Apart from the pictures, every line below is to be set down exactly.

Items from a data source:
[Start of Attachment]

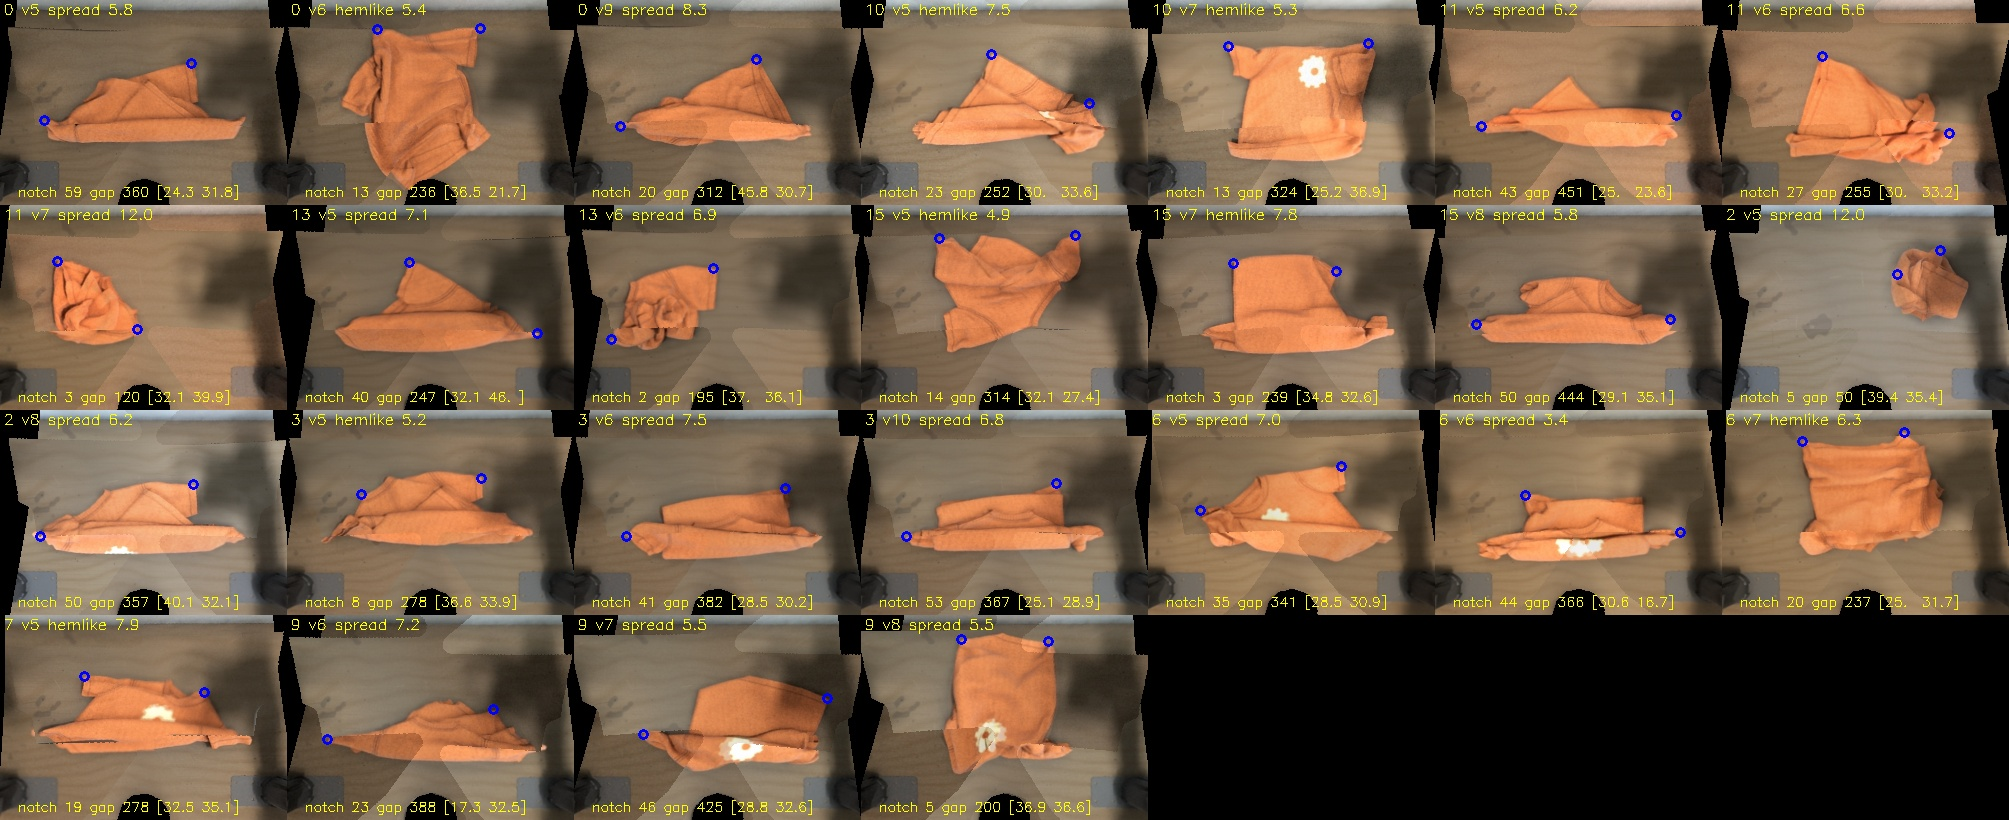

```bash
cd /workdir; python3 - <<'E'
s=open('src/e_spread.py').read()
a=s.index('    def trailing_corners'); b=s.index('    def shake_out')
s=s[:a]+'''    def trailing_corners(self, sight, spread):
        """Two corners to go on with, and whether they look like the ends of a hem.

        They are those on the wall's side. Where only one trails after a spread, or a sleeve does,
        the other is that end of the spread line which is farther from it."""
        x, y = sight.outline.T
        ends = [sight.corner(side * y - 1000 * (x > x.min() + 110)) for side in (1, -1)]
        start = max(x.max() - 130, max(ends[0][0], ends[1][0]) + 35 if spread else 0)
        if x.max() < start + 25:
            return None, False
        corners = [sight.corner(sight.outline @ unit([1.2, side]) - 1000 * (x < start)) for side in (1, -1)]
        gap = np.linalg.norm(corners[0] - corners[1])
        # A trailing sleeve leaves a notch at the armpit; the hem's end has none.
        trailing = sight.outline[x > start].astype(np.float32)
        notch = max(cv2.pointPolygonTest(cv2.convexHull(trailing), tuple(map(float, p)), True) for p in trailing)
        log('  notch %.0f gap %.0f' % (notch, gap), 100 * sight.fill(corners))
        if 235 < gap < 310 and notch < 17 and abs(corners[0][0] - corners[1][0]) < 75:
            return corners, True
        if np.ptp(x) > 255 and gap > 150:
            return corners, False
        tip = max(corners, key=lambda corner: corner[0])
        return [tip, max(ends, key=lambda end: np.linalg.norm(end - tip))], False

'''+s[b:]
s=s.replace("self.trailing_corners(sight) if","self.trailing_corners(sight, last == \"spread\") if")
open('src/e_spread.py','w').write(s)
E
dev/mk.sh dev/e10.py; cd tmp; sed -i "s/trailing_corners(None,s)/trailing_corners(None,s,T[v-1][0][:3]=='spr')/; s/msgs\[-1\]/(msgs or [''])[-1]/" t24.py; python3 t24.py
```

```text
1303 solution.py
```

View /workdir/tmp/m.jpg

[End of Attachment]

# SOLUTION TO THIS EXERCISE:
```bash
cd /workdir; python3 - <<'E'
s=open('src/e_spread.py').read()
a=s.index('    def trailing_corners'); b=s.index('    def shake_out')
s=s[:a]+'''    def trailing_corners(self, sight, spread):
        """Two corners to go on with, and whether they look like the ends of a hem.

        They are those on the wall's side. Where only one trails after a spread, or a sleeve does,
        the other is that end of the spread line which is farther from it."""
        x, y = sight.outline.T
        ends = [sight.corner(side * y - 1000 * (x > x.min() + 110)) for side in (1, -1)]
        start = max(x.max() - 130, max(ends[0][0], ends[1][0]) + 35 if spread else 0)
        if x.max() < start + 25:
            return None, False
        corners = [sight.corner(sight.outline @ unit([1.2, side]) - 1000 * (x < start)) for side in (1, -1)]
        gap = np.linalg.norm(corners[0] - corners[1])
        # A trailing sleeve leaves a notch at the armpit; the hem's end has none.
        trailing = sight.outline[x > start].astype(np.float32)
        notch = max(cv2.pointPolygonTest(cv2.convexHull(trailing), tuple(map(float, p)), True) for p in trailing)
        log('  notch %.0f gap %.0f' % (notch, gap), 100 * sight.fill(corners))
        if 235 < gap < 310 and notch < 17 and abs(corners[0][0] - corners[1][0]) < 75:
            return corners, True
        if np.ptp(x) > 255 and gap > 150:
            return corners, False
        tip = max(corners, key=lambda corner: corner[0])
        return [tip, max(ends, key=lambda end: np.linalg.norm(end - tip))], False

'''+s[b:]
s=s.replace("self.trailing_corners(sight) if","self.trailing_corners(sight, last == \"spread\") if")
open('src/e_spread.py','w').write(s)
E
dev/mk.sh dev/e10.py; cd tmp; sed -i "s/trailing_corners(None,s)/trailing_corners(None,s,T[v-1][0][:3]=='spr')/; s/msgs\[-1\]/(msgs or [''])[-1]/" t24.py; python3 t24.py
```

```text
1303 solution.py
```

View /workdir/tmp/m.jpg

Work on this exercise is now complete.